Langkah keluarga Luo terhenti sejenak, wajahnya makin terlihat sedih, “Yao Yao jadi menjaga jarak dengan Bibi? Kudengar beberapa hari ini kamu juga menjauh dari Xiang’er, apa Xiang’er mengganggumu? Katakan saja pada Bibi, biar Bibi menegurnya.”
Shen Lingxiang yang berdiri di samping segera menunjukkan wajah sedikit sedih.
Sayangnya, semua ini tak berlaku pada Luo Junyao. Ia menggeleng, “Bibi salah paham, akhir-akhir ini aku sibuk belajar membantu Ibu menyiapkan mas kawin Kakak, juga harus sekolah, jadi sangat sibuk.”
“Begitu ya.” Keluarga Luo tersenyum, “Baguslah, kalian sudah tumbuh bersama selama bertahun-tahun, sayang sekali kalau renggang hanya karena masalah sepele. Kalau Nenek tahu, pasti akan sedih.”
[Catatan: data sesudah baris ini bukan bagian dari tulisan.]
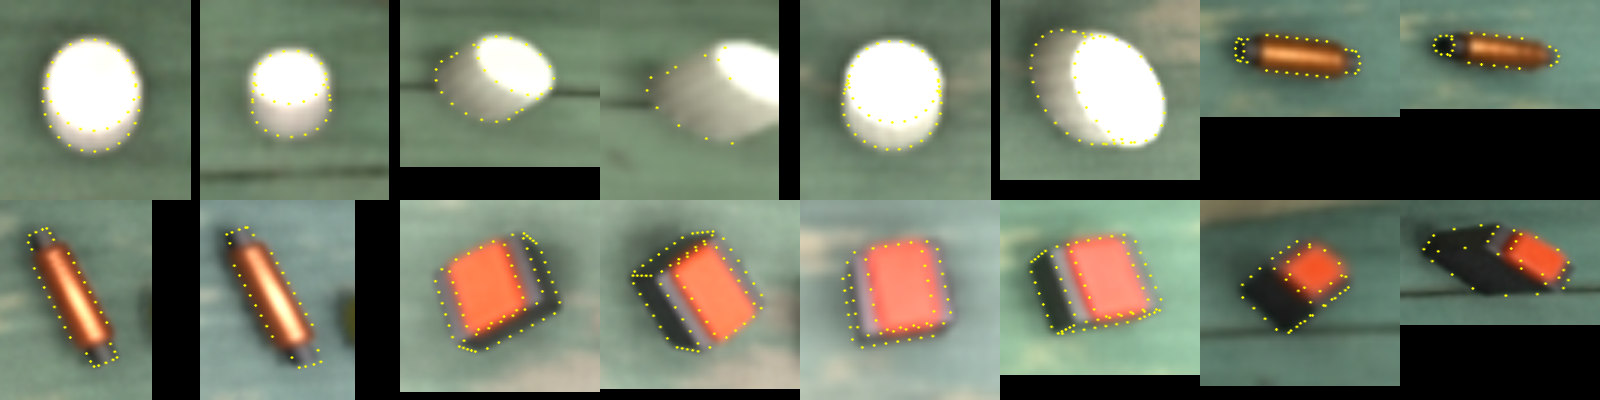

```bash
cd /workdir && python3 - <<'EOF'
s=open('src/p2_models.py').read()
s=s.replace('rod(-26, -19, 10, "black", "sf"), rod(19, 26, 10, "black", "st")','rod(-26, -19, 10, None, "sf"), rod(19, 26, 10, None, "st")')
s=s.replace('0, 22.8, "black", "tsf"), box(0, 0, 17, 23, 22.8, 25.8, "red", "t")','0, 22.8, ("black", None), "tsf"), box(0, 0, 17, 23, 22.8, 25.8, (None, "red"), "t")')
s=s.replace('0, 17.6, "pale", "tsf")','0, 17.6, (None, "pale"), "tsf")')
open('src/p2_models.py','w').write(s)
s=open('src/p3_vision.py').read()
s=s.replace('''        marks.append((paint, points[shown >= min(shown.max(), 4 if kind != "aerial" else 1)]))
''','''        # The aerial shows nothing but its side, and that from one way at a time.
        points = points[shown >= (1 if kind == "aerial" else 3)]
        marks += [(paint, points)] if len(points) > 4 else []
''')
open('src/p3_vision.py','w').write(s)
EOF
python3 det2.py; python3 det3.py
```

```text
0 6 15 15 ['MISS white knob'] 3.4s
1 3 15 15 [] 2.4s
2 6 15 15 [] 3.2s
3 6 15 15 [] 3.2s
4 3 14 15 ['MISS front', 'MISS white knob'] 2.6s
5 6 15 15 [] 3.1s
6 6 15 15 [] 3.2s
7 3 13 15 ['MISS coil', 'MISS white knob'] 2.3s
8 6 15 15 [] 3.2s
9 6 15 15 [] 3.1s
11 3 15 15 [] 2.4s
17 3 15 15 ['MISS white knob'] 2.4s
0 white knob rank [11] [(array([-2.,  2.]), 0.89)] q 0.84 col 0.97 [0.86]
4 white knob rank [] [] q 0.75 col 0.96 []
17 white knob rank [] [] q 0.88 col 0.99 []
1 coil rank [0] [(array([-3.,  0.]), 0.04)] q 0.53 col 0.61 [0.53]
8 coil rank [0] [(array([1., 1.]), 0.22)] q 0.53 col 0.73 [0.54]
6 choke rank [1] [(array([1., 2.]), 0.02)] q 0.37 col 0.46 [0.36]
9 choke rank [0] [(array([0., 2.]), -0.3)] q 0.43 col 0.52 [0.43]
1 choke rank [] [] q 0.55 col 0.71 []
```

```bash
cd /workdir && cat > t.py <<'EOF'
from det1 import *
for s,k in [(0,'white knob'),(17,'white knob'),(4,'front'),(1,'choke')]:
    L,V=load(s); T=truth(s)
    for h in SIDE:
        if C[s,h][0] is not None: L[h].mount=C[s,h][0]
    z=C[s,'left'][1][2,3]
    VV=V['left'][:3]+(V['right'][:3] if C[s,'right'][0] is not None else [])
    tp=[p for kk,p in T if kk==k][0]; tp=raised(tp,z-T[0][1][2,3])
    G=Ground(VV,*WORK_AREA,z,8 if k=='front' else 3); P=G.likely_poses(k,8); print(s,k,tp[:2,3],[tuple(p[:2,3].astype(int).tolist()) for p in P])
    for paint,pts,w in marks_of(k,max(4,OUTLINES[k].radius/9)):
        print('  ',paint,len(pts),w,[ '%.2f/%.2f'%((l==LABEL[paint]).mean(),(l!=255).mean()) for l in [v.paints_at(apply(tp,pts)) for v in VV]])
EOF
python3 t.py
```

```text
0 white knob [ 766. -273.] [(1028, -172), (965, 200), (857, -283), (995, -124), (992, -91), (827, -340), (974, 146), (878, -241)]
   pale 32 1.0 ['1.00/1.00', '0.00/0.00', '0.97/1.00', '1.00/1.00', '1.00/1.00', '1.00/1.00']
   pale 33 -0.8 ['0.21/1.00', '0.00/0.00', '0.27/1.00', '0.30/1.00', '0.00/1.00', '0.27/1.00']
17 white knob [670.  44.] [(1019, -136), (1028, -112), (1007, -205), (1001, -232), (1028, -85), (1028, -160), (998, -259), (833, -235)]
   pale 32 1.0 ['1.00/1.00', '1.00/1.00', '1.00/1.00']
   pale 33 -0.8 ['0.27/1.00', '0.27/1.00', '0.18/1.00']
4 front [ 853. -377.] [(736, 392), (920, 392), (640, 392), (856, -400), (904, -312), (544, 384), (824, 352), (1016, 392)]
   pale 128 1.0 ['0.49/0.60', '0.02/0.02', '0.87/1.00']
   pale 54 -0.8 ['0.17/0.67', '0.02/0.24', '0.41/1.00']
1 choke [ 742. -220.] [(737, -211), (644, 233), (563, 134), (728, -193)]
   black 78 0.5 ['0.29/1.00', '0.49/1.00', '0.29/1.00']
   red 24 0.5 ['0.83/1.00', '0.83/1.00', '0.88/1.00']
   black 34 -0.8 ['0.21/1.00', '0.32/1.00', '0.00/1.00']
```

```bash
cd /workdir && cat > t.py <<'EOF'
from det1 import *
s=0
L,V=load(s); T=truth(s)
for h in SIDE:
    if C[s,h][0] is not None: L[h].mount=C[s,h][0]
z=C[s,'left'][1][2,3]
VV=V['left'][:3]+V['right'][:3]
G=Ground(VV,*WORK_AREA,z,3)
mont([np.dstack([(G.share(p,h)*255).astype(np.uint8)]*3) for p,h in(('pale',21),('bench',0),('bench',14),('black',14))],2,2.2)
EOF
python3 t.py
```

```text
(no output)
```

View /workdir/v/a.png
“Bibi benar,” sahut Luo Junyao manis.
Shen Lingxiang yang memapah ibunya juga tertawa, “Ibu, aku sudah bilang hubungan kami baik-baik saja, takkan renggang begitu saja. Tenang saja. Yao Yao, nanti kita naik kereta yang sama ke istana, bagaimana?”
Luo Junyao menatap Shen Lingxiang sambil tersenyum tanpa berkata apa-apa. Tatapannya membuat Shen Lingxiang canggung. Baru hendak mengatakan sesuatu lagi, Luo Junyao sudah menangguk sambil tersenyum, “Boleh.”
Mendengar itu, Shen Lingxiang baru lega.
Keluarga Luo dan Shen Lingxiang duduk berbincang dengan Luo Junyao, tak peduli Luo Mingxiang ada di samping.
Pembicaraan mereka selalu soal perhatian pada Luo Junyao, tak berbeda dari sebelum Luo Yun pulang.
Melihat wajah penuh kasih sayang keluarga Luo, Luo Junyao jadi ragu apakah ia memang pandai bersandiwara, atau benar-benar tidak tahu soal Shen Lingxiang dan Xie Chengyou.